OWL 1, btw., also contains a lot of syntactic sugar: owl:equivalentClass can
be substituted by two rdfs:subClassOf axioms, which would bring certain OWL 1
ontologies nearer to RDFS. Or there is owl:AllDifferent, or HasValue
restrictions. Even owl:sameAs can be expressed by means of a nominal-based
class assertions.
For the case of >=1-QCRs vs. SomeValues-restrictions: These are pretty
different modeling tools, which just happen to be equivalent technically. For
example, it might make sense, from a modeling perspective, to explicitly
express [1..*] relationships between two classes, or even [0..*]

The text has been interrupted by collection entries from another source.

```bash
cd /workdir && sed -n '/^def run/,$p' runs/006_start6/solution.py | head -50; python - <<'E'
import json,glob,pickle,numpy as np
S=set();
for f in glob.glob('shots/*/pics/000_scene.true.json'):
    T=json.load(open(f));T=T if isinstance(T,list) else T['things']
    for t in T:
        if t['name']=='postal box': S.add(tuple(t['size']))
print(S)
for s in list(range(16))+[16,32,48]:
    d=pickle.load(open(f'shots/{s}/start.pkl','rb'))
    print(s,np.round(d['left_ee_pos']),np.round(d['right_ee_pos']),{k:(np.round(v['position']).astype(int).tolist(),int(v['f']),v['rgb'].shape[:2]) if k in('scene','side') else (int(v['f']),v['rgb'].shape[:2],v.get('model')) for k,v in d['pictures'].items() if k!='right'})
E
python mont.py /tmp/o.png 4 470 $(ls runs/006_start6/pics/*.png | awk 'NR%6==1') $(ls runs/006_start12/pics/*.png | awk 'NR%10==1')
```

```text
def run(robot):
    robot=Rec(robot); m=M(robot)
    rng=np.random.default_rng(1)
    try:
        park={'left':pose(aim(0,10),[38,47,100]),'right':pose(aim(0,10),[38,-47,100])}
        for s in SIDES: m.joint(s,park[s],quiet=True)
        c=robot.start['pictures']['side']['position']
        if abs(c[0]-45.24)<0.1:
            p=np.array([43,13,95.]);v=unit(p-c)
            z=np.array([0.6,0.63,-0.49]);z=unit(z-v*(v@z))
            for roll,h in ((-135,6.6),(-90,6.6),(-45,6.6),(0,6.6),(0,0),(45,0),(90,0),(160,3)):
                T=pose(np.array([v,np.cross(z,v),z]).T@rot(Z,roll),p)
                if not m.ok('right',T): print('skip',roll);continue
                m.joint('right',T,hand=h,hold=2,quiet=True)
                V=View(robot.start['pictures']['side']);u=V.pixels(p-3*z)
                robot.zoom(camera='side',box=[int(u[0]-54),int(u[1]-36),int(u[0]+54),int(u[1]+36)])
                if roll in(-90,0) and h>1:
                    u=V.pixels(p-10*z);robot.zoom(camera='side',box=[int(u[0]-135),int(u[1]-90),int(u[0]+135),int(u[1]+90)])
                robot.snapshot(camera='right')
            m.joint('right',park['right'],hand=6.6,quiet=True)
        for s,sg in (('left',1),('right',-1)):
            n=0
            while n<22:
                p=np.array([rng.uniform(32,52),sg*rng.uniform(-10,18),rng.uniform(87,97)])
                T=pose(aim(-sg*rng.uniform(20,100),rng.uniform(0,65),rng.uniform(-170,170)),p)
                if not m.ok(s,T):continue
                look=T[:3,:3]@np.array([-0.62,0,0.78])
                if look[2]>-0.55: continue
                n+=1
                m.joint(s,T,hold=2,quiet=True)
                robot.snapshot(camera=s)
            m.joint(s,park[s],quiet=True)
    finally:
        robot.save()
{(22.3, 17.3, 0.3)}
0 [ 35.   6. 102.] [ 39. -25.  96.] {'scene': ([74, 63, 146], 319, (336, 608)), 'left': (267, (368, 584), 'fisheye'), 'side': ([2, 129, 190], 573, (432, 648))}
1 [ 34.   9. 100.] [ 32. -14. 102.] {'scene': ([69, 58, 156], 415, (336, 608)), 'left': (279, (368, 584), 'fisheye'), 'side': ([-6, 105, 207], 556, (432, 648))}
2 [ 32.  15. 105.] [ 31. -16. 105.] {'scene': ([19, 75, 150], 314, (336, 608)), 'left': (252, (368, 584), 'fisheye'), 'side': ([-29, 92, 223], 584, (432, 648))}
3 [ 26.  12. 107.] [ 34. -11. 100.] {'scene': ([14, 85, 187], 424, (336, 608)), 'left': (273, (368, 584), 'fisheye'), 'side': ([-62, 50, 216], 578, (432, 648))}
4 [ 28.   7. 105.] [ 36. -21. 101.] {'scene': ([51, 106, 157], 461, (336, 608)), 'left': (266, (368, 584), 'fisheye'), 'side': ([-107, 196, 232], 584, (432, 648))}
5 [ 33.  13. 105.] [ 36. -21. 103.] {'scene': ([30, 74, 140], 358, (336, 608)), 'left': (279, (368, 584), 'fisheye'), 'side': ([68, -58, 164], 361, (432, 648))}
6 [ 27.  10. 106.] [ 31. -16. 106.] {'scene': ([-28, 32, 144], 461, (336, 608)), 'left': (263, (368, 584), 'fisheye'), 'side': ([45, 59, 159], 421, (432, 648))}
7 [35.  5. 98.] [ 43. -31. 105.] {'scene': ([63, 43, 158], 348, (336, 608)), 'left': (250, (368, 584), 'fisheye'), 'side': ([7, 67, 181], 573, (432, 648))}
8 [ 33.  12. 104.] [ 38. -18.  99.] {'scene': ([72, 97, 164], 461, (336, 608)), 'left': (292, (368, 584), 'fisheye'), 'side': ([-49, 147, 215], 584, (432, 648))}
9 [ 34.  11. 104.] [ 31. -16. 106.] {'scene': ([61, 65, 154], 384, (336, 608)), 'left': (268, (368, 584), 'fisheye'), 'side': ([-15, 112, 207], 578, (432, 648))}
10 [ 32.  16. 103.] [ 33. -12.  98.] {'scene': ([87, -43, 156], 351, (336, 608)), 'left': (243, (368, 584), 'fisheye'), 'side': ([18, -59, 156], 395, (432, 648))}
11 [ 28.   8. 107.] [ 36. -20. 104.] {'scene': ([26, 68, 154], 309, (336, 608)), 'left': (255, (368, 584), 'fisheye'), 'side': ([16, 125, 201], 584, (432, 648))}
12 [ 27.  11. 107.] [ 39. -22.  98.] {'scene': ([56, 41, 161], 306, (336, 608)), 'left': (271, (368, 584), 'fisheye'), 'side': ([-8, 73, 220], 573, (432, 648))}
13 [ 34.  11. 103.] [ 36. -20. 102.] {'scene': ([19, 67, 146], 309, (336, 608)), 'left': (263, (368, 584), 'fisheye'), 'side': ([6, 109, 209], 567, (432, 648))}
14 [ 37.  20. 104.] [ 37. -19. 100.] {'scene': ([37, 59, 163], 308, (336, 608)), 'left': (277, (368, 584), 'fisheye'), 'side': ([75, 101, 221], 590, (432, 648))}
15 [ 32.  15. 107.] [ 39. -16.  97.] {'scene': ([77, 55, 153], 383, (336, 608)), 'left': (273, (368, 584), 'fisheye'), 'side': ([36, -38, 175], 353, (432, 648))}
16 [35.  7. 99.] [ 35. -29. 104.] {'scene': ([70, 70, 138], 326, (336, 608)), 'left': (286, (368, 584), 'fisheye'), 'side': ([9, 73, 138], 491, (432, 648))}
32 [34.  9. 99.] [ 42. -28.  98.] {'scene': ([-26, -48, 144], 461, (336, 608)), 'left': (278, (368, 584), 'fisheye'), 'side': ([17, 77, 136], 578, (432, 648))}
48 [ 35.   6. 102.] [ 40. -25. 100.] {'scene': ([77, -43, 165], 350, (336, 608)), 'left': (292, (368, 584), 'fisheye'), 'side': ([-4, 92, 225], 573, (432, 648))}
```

relationships, although the latter would be redundant technically. Making
these features illegal in OWL, and demanding to circumscribe them in a
technically equivalent way, would not be what I want in such a case. Actually,
this would be the situation of pre-OWL-2, where it was well known how to
circumscribe QCRs. But people asked for QCRs often enough, anyway, probably
not without a reason.
Even worse than disallowing >={0|1)-QCRs would it be to demand from the OWL
tools do the transformation themselves. I just try to compare this with the
strange situation where my Java programming IDE would rewrite all my generics,
autoboxing, non-indexed loops, and all the other stuff which does not go into
the bytecode eventually, just in order to make it more Java-1.0 compatible. I
would certainly not use this IDE ever again. :) And then I try to imagine
Topbraid Composer, which would have to serialize my >=1-QCR silently into a
SomeValues-restriction. I expect this would probably lead to a lot of traffic
in Holger's mailing list... :-/
Cheers,
Michael
>-----Original Message-----
>From: public-owl-wg-request@w3.org [mailto:public-owl-wg-request@w3.org]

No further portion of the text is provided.